The charismatic 45-year-old took a tumble at Leicester earlier in the week but Cochrane says Dettori is raring to go.
"Frankie is fighting fit for the Derby. Wings Of Desire has a favourite's chance. He's the form horse - and a rapidly improving horse," he said.
"Frankie has a very good chance in the French Derby too."
Dettori has had to show real character to make it back to the top, his partnership with Godolphin ending and his woes compounded by a failed drugs test leading to a six-month ban.
Cochrane said: "We all make mistakes. But he has come back strongly and his partnership with trainer John Gosden has been a big factor.
"If you ask me, Frankie is the best jockey in the world. I am sure he will go on for another four or five years.
"Frankie can pick and choose what he wants to do when he retires. He's building a new house and is also involved in breeding and the media."
Not too many agents can give clients a run for their money when it comes to sporting achievements.
But Cochrane has won the biggest races all over the world. Recalling his Derby success on Kahyasi, he said: "It was a fantastic day - I was lucky to ride for great connections. Winning the Derby is a career highlight for anyone.

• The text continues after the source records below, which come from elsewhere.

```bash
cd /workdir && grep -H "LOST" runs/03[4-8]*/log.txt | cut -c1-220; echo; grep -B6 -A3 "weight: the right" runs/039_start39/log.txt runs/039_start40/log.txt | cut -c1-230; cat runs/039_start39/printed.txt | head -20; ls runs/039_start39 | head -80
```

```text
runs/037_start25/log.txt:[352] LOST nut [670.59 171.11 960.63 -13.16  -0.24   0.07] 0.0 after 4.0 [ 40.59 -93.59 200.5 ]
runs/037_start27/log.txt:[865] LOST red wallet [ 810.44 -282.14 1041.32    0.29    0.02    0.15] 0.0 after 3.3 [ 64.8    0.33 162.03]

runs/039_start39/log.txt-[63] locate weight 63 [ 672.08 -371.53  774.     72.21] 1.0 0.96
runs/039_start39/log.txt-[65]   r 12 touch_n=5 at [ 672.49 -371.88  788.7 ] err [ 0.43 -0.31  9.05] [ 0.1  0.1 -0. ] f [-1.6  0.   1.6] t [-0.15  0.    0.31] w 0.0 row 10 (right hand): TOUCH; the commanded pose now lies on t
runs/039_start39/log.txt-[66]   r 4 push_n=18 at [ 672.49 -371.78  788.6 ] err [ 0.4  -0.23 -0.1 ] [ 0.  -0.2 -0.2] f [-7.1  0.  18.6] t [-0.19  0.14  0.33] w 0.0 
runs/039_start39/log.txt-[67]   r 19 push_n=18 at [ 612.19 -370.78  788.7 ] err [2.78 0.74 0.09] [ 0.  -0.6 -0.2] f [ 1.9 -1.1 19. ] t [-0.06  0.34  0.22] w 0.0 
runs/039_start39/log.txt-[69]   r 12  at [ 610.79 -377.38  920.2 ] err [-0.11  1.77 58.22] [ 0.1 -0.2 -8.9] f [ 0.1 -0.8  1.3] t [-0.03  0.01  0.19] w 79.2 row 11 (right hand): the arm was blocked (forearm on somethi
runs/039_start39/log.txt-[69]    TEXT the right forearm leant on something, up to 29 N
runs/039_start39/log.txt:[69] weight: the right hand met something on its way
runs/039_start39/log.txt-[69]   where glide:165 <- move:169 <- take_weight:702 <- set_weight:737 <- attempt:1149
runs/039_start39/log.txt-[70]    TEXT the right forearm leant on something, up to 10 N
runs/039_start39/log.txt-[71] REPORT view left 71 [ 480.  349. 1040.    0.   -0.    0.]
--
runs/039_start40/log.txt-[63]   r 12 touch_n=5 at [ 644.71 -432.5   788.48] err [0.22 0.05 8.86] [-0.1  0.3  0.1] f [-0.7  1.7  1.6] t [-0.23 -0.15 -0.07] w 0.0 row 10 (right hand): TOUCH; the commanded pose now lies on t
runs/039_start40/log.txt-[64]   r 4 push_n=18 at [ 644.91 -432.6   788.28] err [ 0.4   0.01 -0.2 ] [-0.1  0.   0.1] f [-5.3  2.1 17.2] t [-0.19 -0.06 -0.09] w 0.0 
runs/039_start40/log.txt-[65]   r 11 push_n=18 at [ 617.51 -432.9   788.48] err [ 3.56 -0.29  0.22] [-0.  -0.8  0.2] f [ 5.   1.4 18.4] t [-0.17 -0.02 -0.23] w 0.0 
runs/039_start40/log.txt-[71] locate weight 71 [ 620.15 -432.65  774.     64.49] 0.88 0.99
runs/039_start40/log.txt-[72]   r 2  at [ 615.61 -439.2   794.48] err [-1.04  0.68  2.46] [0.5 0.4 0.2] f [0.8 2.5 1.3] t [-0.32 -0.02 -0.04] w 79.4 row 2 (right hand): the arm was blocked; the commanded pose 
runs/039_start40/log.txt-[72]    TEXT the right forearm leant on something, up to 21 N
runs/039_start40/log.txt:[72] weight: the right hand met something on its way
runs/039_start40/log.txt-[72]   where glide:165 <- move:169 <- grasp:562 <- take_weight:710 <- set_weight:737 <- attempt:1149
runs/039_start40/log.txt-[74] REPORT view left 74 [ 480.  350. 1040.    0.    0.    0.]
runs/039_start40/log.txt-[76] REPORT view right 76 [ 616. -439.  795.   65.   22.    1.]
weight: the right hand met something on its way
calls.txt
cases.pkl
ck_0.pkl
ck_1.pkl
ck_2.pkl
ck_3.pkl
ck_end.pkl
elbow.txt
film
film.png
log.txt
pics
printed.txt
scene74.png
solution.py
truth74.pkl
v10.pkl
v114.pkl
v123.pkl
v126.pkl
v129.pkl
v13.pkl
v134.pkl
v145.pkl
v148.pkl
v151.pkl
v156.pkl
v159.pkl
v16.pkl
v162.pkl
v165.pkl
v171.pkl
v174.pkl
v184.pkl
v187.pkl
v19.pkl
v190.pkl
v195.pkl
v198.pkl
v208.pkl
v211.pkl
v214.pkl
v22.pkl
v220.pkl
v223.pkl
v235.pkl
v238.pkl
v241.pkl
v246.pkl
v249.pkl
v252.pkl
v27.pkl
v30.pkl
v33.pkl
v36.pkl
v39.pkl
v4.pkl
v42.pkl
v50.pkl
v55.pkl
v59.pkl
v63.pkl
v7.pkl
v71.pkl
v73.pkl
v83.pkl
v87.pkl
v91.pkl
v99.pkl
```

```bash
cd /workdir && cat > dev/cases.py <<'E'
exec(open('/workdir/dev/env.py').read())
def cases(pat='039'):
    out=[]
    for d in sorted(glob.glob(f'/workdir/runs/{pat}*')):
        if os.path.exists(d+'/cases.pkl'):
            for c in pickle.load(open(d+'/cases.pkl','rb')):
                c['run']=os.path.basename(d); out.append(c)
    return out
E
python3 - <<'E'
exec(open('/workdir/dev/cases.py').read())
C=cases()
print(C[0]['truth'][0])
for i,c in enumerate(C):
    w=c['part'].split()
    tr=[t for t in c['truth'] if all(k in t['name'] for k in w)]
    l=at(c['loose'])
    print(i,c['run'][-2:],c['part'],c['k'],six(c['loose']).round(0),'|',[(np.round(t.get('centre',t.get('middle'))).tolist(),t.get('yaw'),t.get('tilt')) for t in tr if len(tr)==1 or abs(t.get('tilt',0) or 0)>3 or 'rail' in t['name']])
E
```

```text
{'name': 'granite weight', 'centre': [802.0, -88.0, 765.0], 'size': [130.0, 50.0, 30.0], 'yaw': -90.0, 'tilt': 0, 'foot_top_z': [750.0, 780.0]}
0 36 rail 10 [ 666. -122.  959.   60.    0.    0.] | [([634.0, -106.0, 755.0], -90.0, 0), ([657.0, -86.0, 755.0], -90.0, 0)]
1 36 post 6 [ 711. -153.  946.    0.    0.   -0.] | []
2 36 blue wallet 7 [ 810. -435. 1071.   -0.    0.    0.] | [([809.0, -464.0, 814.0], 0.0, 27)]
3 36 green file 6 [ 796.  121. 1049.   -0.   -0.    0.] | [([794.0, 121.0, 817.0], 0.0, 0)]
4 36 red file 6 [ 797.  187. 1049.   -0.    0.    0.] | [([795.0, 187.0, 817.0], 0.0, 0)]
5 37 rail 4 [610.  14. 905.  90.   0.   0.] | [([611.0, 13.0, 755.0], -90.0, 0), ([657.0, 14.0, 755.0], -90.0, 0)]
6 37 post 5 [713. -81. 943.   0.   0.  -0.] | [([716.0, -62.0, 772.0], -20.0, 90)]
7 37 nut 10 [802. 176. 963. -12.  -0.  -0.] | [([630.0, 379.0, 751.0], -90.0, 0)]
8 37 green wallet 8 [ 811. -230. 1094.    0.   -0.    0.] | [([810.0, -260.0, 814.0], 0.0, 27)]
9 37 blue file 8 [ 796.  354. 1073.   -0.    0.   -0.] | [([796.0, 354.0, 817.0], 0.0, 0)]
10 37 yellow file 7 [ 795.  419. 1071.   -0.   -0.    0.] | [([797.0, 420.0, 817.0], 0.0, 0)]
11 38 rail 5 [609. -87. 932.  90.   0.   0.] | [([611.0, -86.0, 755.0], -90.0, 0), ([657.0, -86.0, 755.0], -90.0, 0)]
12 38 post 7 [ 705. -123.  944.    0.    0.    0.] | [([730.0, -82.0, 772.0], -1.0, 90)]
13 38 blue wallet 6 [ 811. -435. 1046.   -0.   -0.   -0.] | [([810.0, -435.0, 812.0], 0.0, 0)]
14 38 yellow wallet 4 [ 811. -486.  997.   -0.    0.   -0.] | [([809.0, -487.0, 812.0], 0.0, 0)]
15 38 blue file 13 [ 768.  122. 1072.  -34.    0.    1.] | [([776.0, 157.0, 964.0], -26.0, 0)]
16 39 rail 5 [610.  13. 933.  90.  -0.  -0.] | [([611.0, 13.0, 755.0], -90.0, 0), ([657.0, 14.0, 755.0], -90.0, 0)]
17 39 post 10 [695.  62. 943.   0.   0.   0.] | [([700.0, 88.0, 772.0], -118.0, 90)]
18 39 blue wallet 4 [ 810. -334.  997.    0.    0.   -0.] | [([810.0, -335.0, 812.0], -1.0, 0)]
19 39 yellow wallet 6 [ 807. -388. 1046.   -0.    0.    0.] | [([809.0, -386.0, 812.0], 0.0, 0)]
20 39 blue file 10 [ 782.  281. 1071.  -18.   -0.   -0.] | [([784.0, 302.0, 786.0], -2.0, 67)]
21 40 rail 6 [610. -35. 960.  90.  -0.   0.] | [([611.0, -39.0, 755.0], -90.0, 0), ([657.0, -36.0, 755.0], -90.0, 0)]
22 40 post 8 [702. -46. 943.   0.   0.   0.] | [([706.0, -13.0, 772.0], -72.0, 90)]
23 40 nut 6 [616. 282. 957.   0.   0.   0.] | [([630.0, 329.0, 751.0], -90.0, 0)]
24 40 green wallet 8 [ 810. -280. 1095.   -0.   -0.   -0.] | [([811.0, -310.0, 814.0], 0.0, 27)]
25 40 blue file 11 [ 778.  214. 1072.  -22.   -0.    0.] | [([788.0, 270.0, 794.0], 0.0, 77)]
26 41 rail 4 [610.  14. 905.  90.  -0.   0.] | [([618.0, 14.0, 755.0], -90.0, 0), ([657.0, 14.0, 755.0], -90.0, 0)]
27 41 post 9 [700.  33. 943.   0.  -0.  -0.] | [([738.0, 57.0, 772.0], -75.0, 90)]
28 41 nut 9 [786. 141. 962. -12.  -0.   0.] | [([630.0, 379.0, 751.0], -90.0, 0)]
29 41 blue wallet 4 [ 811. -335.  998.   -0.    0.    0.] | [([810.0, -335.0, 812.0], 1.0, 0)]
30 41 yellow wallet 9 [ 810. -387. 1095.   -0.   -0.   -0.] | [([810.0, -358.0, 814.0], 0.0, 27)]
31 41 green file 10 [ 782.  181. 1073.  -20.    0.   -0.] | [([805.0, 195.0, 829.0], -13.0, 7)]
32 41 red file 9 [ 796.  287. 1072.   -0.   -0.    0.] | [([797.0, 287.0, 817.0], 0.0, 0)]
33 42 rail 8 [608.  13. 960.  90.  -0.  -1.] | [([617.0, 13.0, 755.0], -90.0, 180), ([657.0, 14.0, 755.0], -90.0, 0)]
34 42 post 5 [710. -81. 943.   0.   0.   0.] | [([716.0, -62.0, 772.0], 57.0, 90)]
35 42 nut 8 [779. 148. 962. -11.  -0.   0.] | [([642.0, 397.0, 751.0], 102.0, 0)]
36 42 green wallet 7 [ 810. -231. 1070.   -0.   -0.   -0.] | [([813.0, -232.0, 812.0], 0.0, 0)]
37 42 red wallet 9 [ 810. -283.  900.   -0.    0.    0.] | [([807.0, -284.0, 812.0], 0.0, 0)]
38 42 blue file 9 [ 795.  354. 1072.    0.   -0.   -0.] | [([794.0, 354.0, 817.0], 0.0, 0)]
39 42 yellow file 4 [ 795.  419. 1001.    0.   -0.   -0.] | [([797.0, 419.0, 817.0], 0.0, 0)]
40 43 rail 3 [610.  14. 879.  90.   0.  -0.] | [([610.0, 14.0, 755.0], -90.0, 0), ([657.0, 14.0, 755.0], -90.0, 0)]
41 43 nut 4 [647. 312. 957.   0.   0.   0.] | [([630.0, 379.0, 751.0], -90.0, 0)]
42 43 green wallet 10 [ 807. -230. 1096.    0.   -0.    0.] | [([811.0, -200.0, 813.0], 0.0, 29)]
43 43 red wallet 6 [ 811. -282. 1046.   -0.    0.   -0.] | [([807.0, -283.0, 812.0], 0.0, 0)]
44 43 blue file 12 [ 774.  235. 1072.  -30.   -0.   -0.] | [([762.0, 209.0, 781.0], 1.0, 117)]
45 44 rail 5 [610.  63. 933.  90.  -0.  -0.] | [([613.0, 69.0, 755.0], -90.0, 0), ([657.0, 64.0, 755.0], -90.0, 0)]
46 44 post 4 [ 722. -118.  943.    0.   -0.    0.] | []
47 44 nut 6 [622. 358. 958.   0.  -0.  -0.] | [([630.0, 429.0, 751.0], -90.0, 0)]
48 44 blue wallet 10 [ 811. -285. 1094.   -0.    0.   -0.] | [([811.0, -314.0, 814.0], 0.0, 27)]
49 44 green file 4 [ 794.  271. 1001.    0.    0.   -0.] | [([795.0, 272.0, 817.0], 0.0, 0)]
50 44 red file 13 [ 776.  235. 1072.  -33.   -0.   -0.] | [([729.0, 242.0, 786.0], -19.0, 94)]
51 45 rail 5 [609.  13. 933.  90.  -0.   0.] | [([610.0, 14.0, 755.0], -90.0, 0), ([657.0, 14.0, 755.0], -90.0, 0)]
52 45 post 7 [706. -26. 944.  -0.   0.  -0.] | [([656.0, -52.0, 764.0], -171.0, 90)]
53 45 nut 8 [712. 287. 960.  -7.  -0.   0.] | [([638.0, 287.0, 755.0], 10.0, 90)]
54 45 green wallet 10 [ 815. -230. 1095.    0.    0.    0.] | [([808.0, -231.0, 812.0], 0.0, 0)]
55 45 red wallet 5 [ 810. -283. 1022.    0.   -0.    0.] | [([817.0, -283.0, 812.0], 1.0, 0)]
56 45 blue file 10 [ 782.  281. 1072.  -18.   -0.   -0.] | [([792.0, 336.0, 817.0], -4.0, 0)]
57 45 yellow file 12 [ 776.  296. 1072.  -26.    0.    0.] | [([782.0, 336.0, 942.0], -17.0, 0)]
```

"It was my first ride in the race. I knew I had a good chance. But you don't take it all in until long after it's all over. I was introduced to the Queen after the race, which was nice.
"Winning the Oaks and the 1,000 Guineas was very special too and I was lucky enough to ride Kahyasi to victory in the Irish Derby. They are all incredible days," said Cochrane, who is impressed by the way in which Ulster great AP McCoy is dealing with retirement.
He said: "You need to have direction in your life and AP has that. He has plenty on his plate although I'm sure he misses race riding.
"Nearly all jockeys do when they retire. It's a real wrench."
Ray Cochrane seems to have taken it in his stride.